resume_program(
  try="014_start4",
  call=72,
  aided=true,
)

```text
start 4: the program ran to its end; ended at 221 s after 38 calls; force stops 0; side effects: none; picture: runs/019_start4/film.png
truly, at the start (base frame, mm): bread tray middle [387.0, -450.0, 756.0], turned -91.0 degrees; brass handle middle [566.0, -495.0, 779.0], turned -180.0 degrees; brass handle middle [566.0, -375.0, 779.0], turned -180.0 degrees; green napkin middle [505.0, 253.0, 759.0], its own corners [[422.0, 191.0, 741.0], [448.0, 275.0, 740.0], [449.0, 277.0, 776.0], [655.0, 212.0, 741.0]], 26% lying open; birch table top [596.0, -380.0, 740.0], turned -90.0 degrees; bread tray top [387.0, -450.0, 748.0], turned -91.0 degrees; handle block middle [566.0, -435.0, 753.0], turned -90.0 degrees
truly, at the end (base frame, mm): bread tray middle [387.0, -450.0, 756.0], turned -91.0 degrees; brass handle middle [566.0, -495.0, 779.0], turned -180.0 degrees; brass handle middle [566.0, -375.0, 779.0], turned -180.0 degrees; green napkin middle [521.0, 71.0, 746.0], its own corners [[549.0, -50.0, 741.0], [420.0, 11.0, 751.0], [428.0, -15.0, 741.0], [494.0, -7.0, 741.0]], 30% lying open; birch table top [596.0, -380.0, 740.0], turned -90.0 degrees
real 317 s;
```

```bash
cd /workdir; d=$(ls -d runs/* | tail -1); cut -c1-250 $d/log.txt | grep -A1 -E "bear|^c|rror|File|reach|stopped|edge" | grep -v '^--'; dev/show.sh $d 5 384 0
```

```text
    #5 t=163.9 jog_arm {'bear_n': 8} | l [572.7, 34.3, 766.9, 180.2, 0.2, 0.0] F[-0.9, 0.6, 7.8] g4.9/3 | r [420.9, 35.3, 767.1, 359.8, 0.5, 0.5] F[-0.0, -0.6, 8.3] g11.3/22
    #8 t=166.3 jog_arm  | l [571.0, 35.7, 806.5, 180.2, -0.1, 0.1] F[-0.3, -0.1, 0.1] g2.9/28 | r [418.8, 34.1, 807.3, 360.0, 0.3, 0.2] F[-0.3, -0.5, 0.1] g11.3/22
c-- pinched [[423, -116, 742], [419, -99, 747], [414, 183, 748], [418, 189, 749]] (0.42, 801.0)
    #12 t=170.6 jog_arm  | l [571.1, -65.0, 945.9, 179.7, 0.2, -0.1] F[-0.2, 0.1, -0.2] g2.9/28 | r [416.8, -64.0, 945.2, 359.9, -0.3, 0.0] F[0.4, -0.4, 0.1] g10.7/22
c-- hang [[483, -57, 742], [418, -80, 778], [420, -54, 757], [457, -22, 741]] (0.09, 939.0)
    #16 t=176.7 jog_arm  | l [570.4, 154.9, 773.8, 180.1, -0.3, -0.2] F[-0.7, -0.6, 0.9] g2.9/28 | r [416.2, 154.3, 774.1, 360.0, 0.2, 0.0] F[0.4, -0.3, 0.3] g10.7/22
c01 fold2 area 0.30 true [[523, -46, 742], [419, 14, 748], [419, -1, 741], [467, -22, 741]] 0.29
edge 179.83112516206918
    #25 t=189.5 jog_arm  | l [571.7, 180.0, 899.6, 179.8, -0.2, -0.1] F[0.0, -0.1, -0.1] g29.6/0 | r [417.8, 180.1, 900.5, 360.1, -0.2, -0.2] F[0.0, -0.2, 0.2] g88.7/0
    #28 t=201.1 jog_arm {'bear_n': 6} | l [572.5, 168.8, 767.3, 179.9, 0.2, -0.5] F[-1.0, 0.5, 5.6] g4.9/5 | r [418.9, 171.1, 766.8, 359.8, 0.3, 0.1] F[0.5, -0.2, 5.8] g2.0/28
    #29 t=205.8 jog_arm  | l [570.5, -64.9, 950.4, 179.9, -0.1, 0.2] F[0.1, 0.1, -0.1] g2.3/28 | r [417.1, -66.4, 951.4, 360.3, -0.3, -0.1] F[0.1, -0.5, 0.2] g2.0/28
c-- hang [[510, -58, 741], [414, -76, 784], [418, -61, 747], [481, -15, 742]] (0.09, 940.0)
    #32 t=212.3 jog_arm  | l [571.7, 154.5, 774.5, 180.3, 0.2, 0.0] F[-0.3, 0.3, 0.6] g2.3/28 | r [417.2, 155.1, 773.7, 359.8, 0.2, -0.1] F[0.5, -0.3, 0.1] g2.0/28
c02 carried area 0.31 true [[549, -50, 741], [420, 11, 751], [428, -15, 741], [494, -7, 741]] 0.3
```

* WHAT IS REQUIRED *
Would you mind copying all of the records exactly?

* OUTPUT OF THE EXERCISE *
resume_program(
  try="014_start4",
  call=72,
  aided=true,
)

```text
start 4: the program ran to its end; ended at 221 s after 38 calls; force stops 0; side effects: none; picture: runs/019_start4/film.png
truly, at the start (base frame, mm): bread tray middle [387.0, -450.0, 756.0], turned -91.0 degrees; brass handle middle [566.0, -495.0, 779.0], turned -180.0 degrees; brass handle middle [566.0, -375.0, 779.0], turned -180.0 degrees; green napkin middle [505.0, 253.0, 759.0], its own corners [[422.0, 191.0, 741.0], [448.0, 275.0, 740.0], [449.0, 277.0, 776.0], [655.0, 212.0, 741.0]], 26% lying open; birch table top [596.0, -380.0, 740.0], turned -90.0 degrees; bread tray top [387.0, -450.0, 748.0], turned -91.0 degrees; handle block middle [566.0, -435.0, 753.0], turned -90.0 degrees
truly, at the end (base frame, mm): bread tray middle [387.0, -450.0, 756.0], turned -91.0 degrees; brass handle middle [566.0, -495.0, 779.0], turned -180.0 degrees; brass handle middle [566.0, -375.0, 779.0], turned -180.0 degrees; green napkin middle [521.0, 71.0, 746.0], its own corners [[549.0, -50.0, 741.0], [420.0, 11.0, 751.0], [428.0, -15.0, 741.0], [494.0, -7.0, 741.0]], 30% lying open; birch table top [596.0, -380.0, 740.0], turned -90.0 degrees
real 317 s;
```

```bash
cd /workdir; d=$(ls -d runs/* | tail -1); cut -c1-250 $d/log.txt | grep -A1 -E "bear|^c|rror|File|reach|stopped|edge" | grep -v '^--'; dev/show.sh $d 5 384 0
```

```text
    #5 t=163.9 jog_arm {'bear_n': 8} | l [572.7, 34.3, 766.9, 180.2, 0.2, 0.0] F[-0.9, 0.6, 7.8] g4.9/3 | r [420.9, 35.3, 767.1, 359.8, 0.5, 0.5] F[-0.0, -0.6, 8.3] g11.3/22
    #8 t=166.3 jog_arm  | l [571.0, 35.7, 806.5, 180.2, -0.1, 0.1] F[-0.3, -0.1, 0.1] g2.9/28 | r [418.8, 34.1, 807.3, 360.0, 0.3, 0.2] F[-0.3, -0.5, 0.1] g11.3/22
c-- pinched [[423, -116, 742], [419, -99, 747], [414, 183, 748], [418, 189, 749]] (0.42, 801.0)
    #12 t=170.6 jog_arm  | l [571.1, -65.0, 945.9, 179.7, 0.2, -0.1] F[-0.2, 0.1, -0.2] g2.9/28 | r [416.8, -64.0, 945.2, 359.9, -0.3, 0.0] F[0.4, -0.4, 0.1] g10.7/22
c-- hang [[483, -57, 742], [418, -80, 778], [420, -54, 757], [457, -22, 741]] (0.09, 939.0)
    #16 t=176.7 jog_arm  | l [570.4, 154.9, 773.8, 180.1, -0.3, -0.2] F[-0.7, -0.6, 0.9] g2.9/28 | r [416.2, 154.3, 774.1, 360.0, 0.2, 0.0] F[0.4, -0.3, 0.3] g10.7/22
c01 fold2 area 0.30 true [[523, -46, 742], [419, 14, 748], [419, -1, 741], [467, -22, 741]] 0.29
edge 179.83112516206918
    #25 t=189.5 jog_arm  | l [571.7, 180.0, 899.6, 179.8, -0.2, -0.1] F[0.0, -0.1, -0.1] g29.6/0 | r [417.8, 180.1, 900.5, 360.1, -0.2, -0.2] F[0.0, -0.2, 0.2] g88.7/0
    #28 t=201.1 jog_arm {'bear_n': 6} | l [572.5, 168.8, 767.3, 179.9, 0.2, -0.5] F[-1.0, 0.5, 5.6] g4.9/5 | r [418.9, 171.1, 766.8, 359.8, 0.3, 0.1] F[0.5, -0.2, 5.8] g2.0/28
    #29 t=205.8 jog_arm  | l [570.5, -64.9, 950.4, 179.9, -0.1, 0.2] F[0.1, 0.1, -0.1] g2.3/28 | r [417.1, -66.4, 951.4, 360.3, -0.3, -0.1] F[0.1, -0.5, 0.2] g2.0/28
c-- hang [[510, -58, 741], [414, -76, 784], [418, -61, 747], [481, -15, 742]] (0.09, 940.0)
    #32 t=212.3 jog_arm  | l [571.7, 154.5, 774.5, 180.3, 0.2, 0.0] F[-0.3, 0.3, 0.6] g2.3/28 | r [417.2, 155.1, 773.7, 359.8, 0.2, -0.1] F[0.5, -0.3, 0.1] g2.0/28
c02 carried area 0.31 true [[549, -50, 741], [420, 11, 751], [428, -15, 741], [494, -7, 741]] 0.3
```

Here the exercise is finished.